Auswirkungen auf die EU-Mitgliedstaaten - insbesondere Deutschland
2003 +++ Meinhard Heinze +++ Quelle: gpk Sondernummer 1/2003, S.15
Es kann überhaupt kein Zweifel daran bestehen,
dass europaweit in allen Mitgliedstaaten der EU das Leistungserbringungsverhältnis
als wirtschaftliche Betätigung im Sinne des EU-Vertrages zu qualifizieren
ist, weil eben dieses Leistungserbringungsverhältnis - unabhängig von der
zumeist öffentlich-rechtlichen Ausgestaltung des Versicherungsverhältnisses
- schlicht dem Privatrecht unterliegt. Dabei spielt es überhaupt keine Rolle,
ob das jeweilige System ein Versicherungssystem oder ein staatliches Gesundheitssystem
ist, ob das jeweilige System dem Sachleistungsprinzip oder dem Kostenerstattungsprinzip
folgt. Denn jedem Fall ist das Rechtsverhältnis zwischen dem Leistungserbringer
und dem Versicherer und dem Versicherten ein Rechtsverhältnis des Privatrechts.
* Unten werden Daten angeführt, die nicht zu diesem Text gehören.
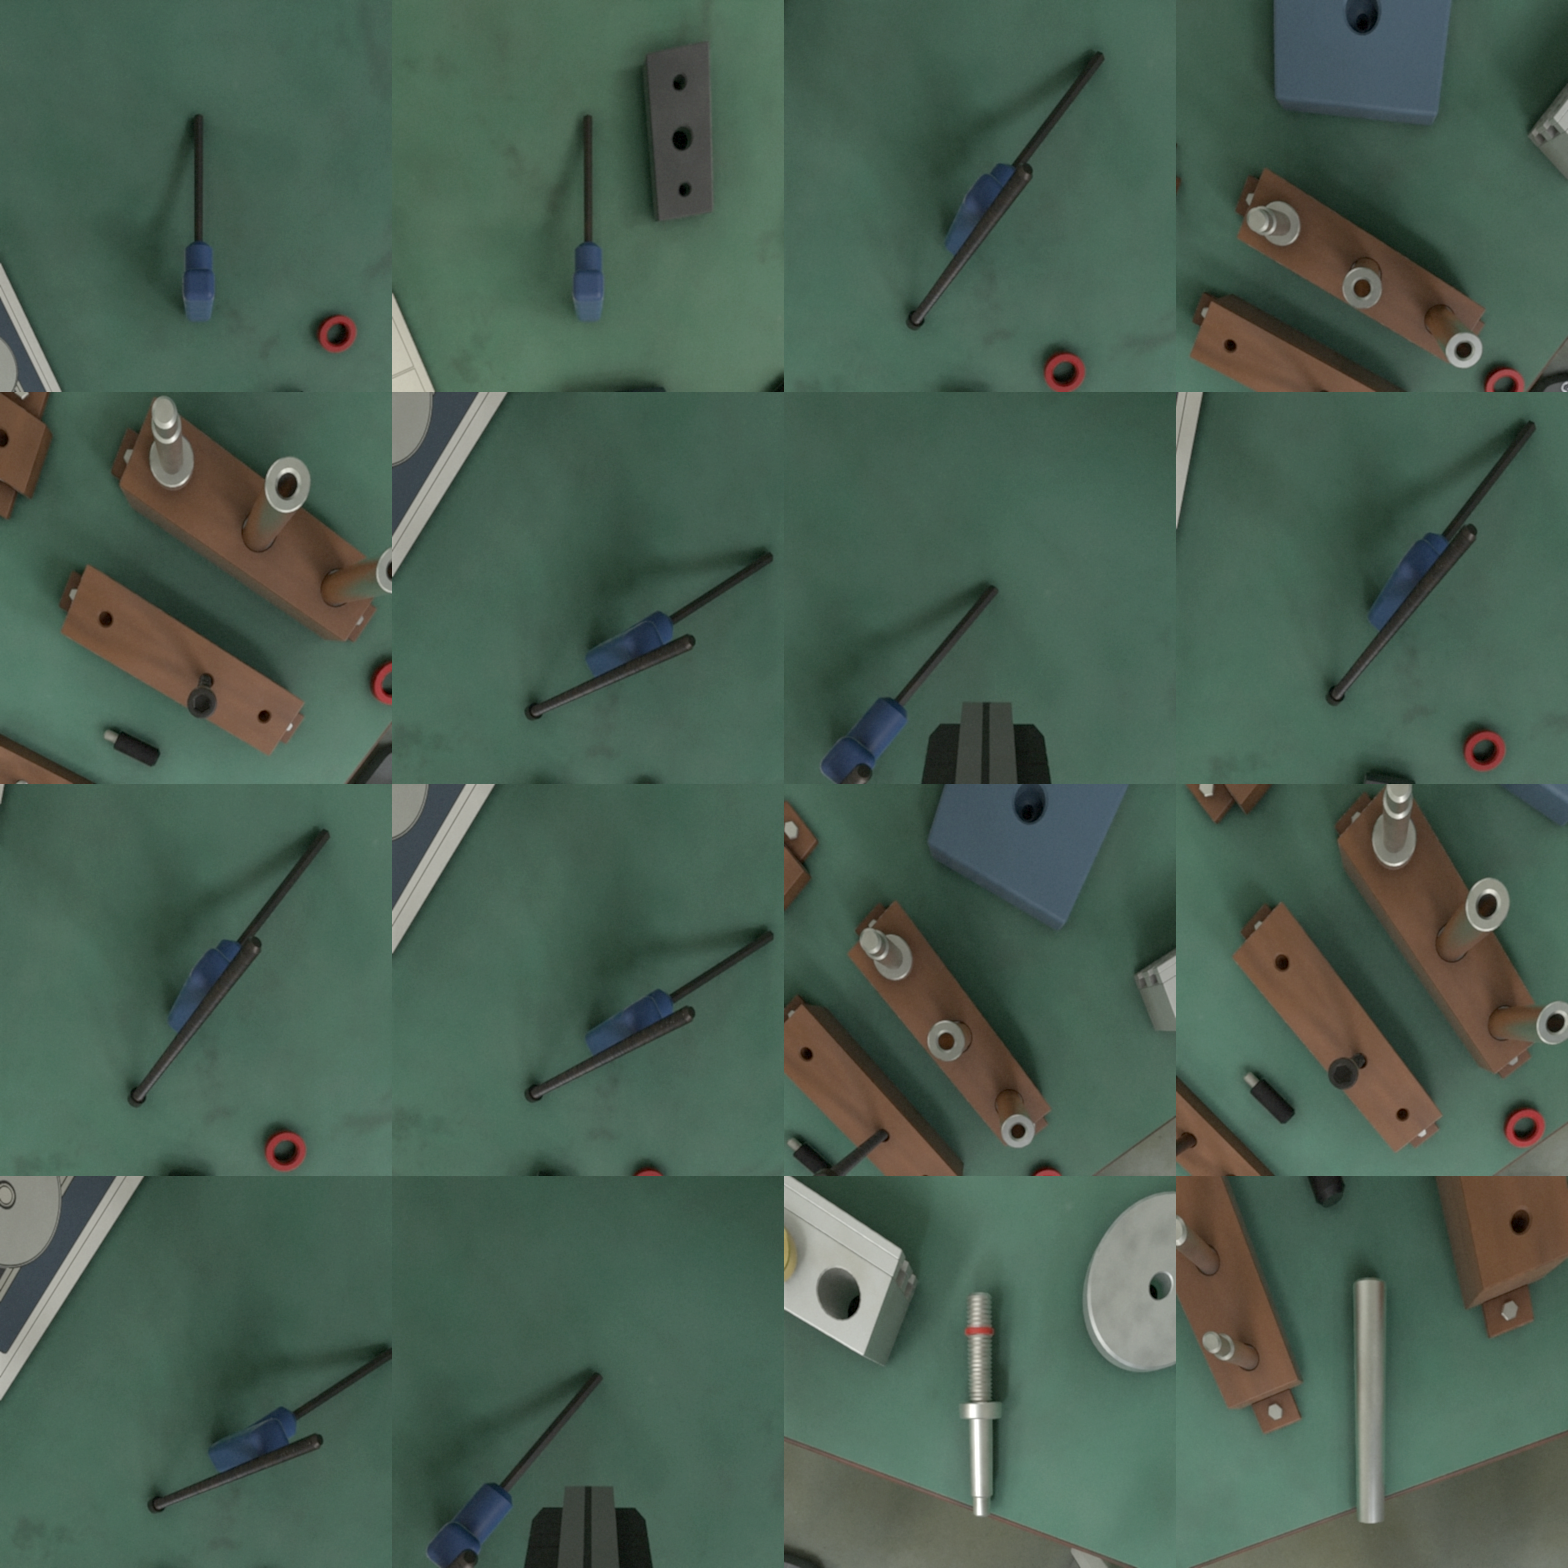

Darüber hinaus - und dies ist besonders
bedeutsam - hat der Europäische Gerichtshof klargestellt, dass auch die
stationären Krankenhausdienstleistungen uneingeschränkt den Grundfreiheiten
des europäischen Rechtes unterliegen. Zugleich hat er eine wichtige Klarstellung
nachgeholt, dass nämlich zwischen Krankenversicherungssystemen, die dem
Kostenerstattungsprinzip unterliegen und solchen, die das Sachleistungsprinzip
vertreten, kein Unterschied hinsichtlich der Geltung der gemeinschaftsrechtlichen
Grundfreiheiten besteht. Wettbewerbsrecht Diese Ansicht übersieht jedoch, dass
der Europäische Gerichtshof stets einen "funktionalen Unternehmensbegriff"
vertreten hat, der auch öffentlich-rechtliche Einrichtungen als "Unternehmen"
erfasst, wenn sie wirtschaftliche Tätigkeiten ausüben. Bekanntlich hat der Gerichtshof in der
Rechtssache "Höfner und Elsner" die Tätigkeit der Deutschen
"Bundesanstalt für Arbeit " im Bereich der Vermittlung von
Führungskräften der Wirtschaft als "unternehmerische Tätigkeit"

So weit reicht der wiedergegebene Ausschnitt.